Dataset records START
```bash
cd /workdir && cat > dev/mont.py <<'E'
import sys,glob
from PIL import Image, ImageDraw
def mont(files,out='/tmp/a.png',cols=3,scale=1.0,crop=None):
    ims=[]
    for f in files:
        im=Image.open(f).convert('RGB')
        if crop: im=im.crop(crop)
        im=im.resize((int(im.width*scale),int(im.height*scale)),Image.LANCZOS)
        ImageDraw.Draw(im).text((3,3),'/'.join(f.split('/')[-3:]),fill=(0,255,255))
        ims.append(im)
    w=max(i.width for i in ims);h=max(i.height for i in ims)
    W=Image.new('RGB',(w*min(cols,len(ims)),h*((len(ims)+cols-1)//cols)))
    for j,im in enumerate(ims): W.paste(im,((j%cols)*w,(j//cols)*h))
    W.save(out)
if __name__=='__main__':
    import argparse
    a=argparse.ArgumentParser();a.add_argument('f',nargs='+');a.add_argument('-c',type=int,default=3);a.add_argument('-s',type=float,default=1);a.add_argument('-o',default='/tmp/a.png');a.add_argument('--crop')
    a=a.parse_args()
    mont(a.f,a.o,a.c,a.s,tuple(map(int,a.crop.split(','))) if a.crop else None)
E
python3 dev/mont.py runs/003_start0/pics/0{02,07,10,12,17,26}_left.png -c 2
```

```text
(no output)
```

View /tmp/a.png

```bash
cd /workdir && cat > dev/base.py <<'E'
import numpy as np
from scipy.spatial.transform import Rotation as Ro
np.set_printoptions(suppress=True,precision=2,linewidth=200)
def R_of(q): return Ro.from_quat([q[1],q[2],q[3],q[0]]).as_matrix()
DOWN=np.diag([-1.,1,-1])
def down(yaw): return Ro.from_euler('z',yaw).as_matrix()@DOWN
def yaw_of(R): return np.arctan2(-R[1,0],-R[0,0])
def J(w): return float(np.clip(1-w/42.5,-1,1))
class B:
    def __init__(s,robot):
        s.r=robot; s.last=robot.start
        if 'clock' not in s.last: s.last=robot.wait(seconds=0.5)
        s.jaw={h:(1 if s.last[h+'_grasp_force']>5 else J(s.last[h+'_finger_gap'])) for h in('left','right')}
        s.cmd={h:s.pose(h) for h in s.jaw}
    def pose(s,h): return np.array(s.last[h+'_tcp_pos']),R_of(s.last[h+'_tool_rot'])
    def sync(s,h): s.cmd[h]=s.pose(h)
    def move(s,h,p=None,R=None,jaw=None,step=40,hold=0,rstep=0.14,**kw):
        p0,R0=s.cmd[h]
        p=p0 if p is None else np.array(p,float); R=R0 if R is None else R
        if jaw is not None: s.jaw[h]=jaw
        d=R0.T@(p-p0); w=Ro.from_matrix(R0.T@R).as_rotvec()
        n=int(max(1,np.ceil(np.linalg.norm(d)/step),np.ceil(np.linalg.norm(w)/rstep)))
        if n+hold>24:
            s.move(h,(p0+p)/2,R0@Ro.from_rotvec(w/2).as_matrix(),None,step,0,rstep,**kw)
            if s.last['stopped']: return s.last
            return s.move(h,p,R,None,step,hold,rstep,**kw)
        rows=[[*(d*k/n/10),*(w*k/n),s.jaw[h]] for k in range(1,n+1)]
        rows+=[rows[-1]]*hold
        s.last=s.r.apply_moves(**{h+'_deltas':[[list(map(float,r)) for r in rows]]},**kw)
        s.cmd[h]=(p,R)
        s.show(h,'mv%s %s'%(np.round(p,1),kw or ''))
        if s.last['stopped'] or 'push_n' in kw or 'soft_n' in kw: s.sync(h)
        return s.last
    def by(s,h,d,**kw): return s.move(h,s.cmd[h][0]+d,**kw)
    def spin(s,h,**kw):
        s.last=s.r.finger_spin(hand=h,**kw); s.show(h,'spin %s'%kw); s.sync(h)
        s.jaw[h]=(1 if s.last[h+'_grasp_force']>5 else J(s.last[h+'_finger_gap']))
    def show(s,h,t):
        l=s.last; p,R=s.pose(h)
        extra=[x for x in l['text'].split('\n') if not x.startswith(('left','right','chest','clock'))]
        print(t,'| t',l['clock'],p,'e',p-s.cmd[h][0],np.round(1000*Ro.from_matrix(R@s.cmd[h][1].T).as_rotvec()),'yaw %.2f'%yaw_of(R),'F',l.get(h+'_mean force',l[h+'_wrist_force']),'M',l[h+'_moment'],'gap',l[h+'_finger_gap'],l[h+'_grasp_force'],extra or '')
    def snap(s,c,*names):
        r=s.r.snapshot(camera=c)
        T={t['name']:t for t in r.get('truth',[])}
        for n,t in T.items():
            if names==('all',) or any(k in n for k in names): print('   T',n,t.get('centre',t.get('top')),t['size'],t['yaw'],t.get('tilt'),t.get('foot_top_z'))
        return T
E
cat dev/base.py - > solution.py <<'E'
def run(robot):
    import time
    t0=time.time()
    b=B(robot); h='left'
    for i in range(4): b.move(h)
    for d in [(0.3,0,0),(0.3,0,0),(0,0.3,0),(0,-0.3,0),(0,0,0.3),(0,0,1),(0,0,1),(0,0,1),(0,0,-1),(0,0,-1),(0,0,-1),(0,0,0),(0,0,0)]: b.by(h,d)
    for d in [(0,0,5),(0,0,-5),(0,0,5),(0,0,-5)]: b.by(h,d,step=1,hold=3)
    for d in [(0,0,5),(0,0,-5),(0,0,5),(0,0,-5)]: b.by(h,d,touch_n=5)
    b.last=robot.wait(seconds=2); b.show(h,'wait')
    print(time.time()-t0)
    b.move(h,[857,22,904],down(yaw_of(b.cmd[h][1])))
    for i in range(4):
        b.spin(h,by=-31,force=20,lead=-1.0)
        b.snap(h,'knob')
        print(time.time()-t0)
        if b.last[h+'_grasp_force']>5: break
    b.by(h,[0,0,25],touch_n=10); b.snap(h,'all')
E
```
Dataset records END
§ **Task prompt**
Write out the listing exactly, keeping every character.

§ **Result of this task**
```bash
cd /workdir && cat > dev/mont.py <<'E'
import sys,glob
from PIL import Image, ImageDraw
def mont(files,out='/tmp/a.png',cols=3,scale=1.0,crop=None):
    ims=[]
    for f in files:
        im=Image.open(f).convert('RGB')
        if crop: im=im.crop(crop)
        im=im.resize((int(im.width*scale),int(im.height*scale)),Image.LANCZOS)
        ImageDraw.Draw(im).text((3,3),'/'.join(f.split('/')[-3:]),fill=(0,255,255))
        ims.append(im)
    w=max(i.width for i in ims);h=max(i.height for i in ims)
    W=Image.new('RGB',(w*min(cols,len(ims)),h*((len(ims)+cols-1)//cols)))
    for j,im in enumerate(ims): W.paste(im,((j%cols)*w,(j//cols)*h))
    W.save(out)
if __name__=='__main__':
    import argparse
    a=argparse.ArgumentParser();a.add_argument('f',nargs='+');a.add_argument('-c',type=int,default=3);a.add_argument('-s',type=float,default=1);a.add_argument('-o',default='/tmp/a.png');a.add_argument('--crop')
    a=a.parse_args()
    mont(a.f,a.o,a.c,a.s,tuple(map(int,a.crop.split(','))) if a.crop else None)
E
python3 dev/mont.py runs/003_start0/pics/0{02,07,10,12,17,26}_left.png -c 2
```

```text
(no output)
```

View /tmp/a.png

```bash
cd /workdir && cat > dev/base.py <<'E'
import numpy as np
from scipy.spatial.transform import Rotation as Ro
np.set_printoptions(suppress=True,precision=2,linewidth=200)
def R_of(q): return Ro.from_quat([q[1],q[2],q[3],q[0]]).as_matrix()
DOWN=np.diag([-1.,1,-1])
def down(yaw): return Ro.from_euler('z',yaw).as_matrix()@DOWN
def yaw_of(R): return np.arctan2(-R[1,0],-R[0,0])
def J(w): return float(np.clip(1-w/42.5,-1,1))
class B:
    def __init__(s,robot):
        s.r=robot; s.last=robot.start
        if 'clock' not in s.last: s.last=robot.wait(seconds=0.5)
        s.jaw={h:(1 if s.last[h+'_grasp_force']>5 else J(s.last[h+'_finger_gap'])) for h in('left','right')}
        s.cmd={h:s.pose(h) for h in s.jaw}
    def pose(s,h): return np.array(s.last[h+'_tcp_pos']),R_of(s.last[h+'_tool_rot'])
    def sync(s,h): s.cmd[h]=s.pose(h)
    def move(s,h,p=None,R=None,jaw=None,step=40,hold=0,rstep=0.14,**kw):
        p0,R0=s.cmd[h]
        p=p0 if p is None else np.array(p,float); R=R0 if R is None else R
        if jaw is not None: s.jaw[h]=jaw
        d=R0.T@(p-p0); w=Ro.from_matrix(R0.T@R).as_rotvec()
        n=int(max(1,np.ceil(np.linalg.norm(d)/step),np.ceil(np.linalg.norm(w)/rstep)))
        if n+hold>24:
            s.move(h,(p0+p)/2,R0@Ro.from_rotvec(w/2).as_matrix(),None,step,0,rstep,**kw)
            if s.last['stopped']: return s.last
            return s.move(h,p,R,None,step,hold,rstep,**kw)
        rows=[[*(d*k/n/10),*(w*k/n),s.jaw[h]] for k in range(1,n+1)]
        rows+=[rows[-1]]*hold
        s.last=s.r.apply_moves(**{h+'_deltas':[[list(map(float,r)) for r in rows]]},**kw)
        s.cmd[h]=(p,R)
        s.show(h,'mv%s %s'%(np.round(p,1),kw or ''))
        if s.last['stopped'] or 'push_n' in kw or 'soft_n' in kw: s.sync(h)
        return s.last
    def by(s,h,d,**kw): return s.move(h,s.cmd[h][0]+d,**kw)
    def spin(s,h,**kw):
        s.last=s.r.finger_spin(hand=h,**kw); s.show(h,'spin %s'%kw); s.sync(h)
        s.jaw[h]=(1 if s.last[h+'_grasp_force']>5 else J(s.last[h+'_finger_gap']))
    def show(s,h,t):
        l=s.last; p,R=s.pose(h)
        extra=[x for x in l['text'].split('\n') if not x.startswith(('left','right','chest','clock'))]
        print(t,'| t',l['clock'],p,'e',p-s.cmd[h][0],np.round(1000*Ro.from_matrix(R@s.cmd[h][1].T).as_rotvec()),'yaw %.2f'%yaw_of(R),'F',l.get(h+'_mean force',l[h+'_wrist_force']),'M',l[h+'_moment'],'gap',l[h+'_finger_gap'],l[h+'_grasp_force'],extra or '')
    def snap(s,c,*names):
        r=s.r.snapshot(camera=c)
        T={t['name']:t for t in r.get('truth',[])}
        for n,t in T.items():
            if names==('all',) or any(k in n for k in names): print('   T',n,t.get('centre',t.get('top')),t['size'],t['yaw'],t.get('tilt'),t.get('foot_top_z'))
        return T
E
cat dev/base.py - > solution.py <<'E'
def run(robot):
    import time
    t0=time.time()
    b=B(robot); h='left'
    for i in range(4): b.move(h)
    for d in [(0.3,0,0),(0.3,0,0),(0,0.3,0),(0,-0.3,0),(0,0,0.3),(0,0,1),(0,0,1),(0,0,1),(0,0,-1),(0,0,-1),(0,0,-1),(0,0,0),(0,0,0)]: b.by(h,d)
    for d in [(0,0,5),(0,0,-5),(0,0,5),(0,0,-5)]: b.by(h,d,step=1,hold=3)
    for d in [(0,0,5),(0,0,-5),(0,0,5),(0,0,-5)]: b.by(h,d,touch_n=5)
    b.last=robot.wait(seconds=2); b.show(h,'wait')
    print(time.time()-t0)
    b.move(h,[857,22,904],down(yaw_of(b.cmd[h][1])))
    for i in range(4):
        b.spin(h,by=-31,force=20,lead=-1.0)
        b.snap(h,'knob')
        print(time.time()-t0)
        if b.last[h+'_grasp_force']>5: break
    b.by(h,[0,0,25],touch_n=10); b.snap(h,'all')
E
```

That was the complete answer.